Jack had not waited to ask any idle questions; he had felt quite sure from Seymour's manner that the latter had some great scheme in hand. It was very pleasant and exhilarating to feel that a man of Seymour's wonderful fertility and courage should be enlisted on his side. Masefield was not without hope that the discoveries of the night were not yet complete. He strolled away in the direction of the Great Metropolitan, turning these things over in his mind.
It seemed to him that the clerk in the office of the mammoth hotel regarded him somewhat suspiciously, seeing that he had arrived without luggage of any kind; but a deposit of a sovereign soon set that matter right. It occurred to Jack as a good idea to secure a bedroom as nearly as possible next to that of Carrington. The hotel was not particularly busy, he discovered, for nobody had come in enquiring for bedroom accommodation during the last hour. This was a discovery in itself, for it testified to the fact that Carrington had not yet arrived.
It was nearly an hour before he came, and then he appeared in a desperate hurry. Discreetly Jack remained in the background, but he was close enough to hear Carrington arguing and protesting that he must have a certain room. The matter seemed to be settled amicably at length, and Carrington took his key and departed. Jack strolled across to the office again. He had decided on a bold policy.
"I am going to ask you to give me another room," he said. "I want to be as near as possible to the gentleman who has just gone up-stairs. I think if you do as I ask you it may save the hotel trouble. What was the number of his room?"
The clerk was friendly enough, and inclined to talk. Was it a police matter? he asked. Jack responded gravely that he was not in a position to say too much, but his mysterious manner had the desired effect, and the exchange was made.
"I haven't put you exactly next to that gentleman," the clerk explained. "You see our bedrooms are on a sort of cubical system--corridors down both sides, and the bedrooms back to back, if I may so express it--with a ventilating grating between them for the sake of air. That gentleman's bedroom is 28; therefore your room, exactly behind it, is No. 14. I hope I have made myself plain."
Jack replied that the thing was perfectly clear. Indeed, the system was in considerable vogue on the Continent. He lingered a little longer in the big lounge hall, where he smoked a cigarette or two, so as to give Carrington time to get to bed. It occurred to Jack, in an idle kind of way, that perhaps Carrington was deceiving Anstruther, or why had he not come straight to the hotel? Instead of that, he had evidently gone off somewhere in a desperate hurry, and had returned at length to the hotel looking very exhausted and agitated. Jack pondered this matter in his mind as he went up to his own room.

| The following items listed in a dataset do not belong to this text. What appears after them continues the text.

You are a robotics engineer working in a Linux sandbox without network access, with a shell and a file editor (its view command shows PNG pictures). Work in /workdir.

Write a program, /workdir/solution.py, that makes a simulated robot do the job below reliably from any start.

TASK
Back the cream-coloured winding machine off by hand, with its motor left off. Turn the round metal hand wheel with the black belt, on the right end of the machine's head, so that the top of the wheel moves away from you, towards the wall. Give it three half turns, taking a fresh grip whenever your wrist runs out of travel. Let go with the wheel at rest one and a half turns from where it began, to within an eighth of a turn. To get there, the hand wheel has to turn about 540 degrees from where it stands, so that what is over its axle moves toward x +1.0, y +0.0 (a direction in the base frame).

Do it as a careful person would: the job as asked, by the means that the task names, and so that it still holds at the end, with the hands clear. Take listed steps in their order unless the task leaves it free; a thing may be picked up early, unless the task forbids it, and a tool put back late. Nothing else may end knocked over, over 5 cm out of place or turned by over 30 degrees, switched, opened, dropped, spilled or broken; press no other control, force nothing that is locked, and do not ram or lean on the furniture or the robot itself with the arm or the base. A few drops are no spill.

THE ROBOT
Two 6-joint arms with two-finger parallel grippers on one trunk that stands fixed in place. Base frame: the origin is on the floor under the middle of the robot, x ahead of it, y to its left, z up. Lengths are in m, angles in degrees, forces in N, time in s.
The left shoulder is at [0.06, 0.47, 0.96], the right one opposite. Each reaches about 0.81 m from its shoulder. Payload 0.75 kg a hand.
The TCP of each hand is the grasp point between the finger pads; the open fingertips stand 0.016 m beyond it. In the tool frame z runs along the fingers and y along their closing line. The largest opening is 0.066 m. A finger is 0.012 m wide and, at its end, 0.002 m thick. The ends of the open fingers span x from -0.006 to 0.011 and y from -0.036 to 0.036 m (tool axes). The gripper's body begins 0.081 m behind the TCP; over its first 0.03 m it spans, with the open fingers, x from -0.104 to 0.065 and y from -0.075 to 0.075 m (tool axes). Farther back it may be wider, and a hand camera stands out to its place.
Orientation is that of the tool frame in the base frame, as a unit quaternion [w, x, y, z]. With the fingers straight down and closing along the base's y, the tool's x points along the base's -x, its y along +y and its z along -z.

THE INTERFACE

It was a comfortable enough bedroom, for the Great Metropolitan was noted for the luxury of its appointments; indeed, the room was fit for anybody. The lighting was exceedingly efficient; even over the bed was a pendant, evidently intended for those who cared to read after they retired to rest. Jack smiled as he noted the elaborate dressing-table and wash-hand-stand, to say nothing of a huge winged wardrobe, which was almost as big as a bedroom itself. Behind this wardrobe, fairly close to the ceiling, was the open grating which formed a ventilating shaft between the one room and the other one behind it.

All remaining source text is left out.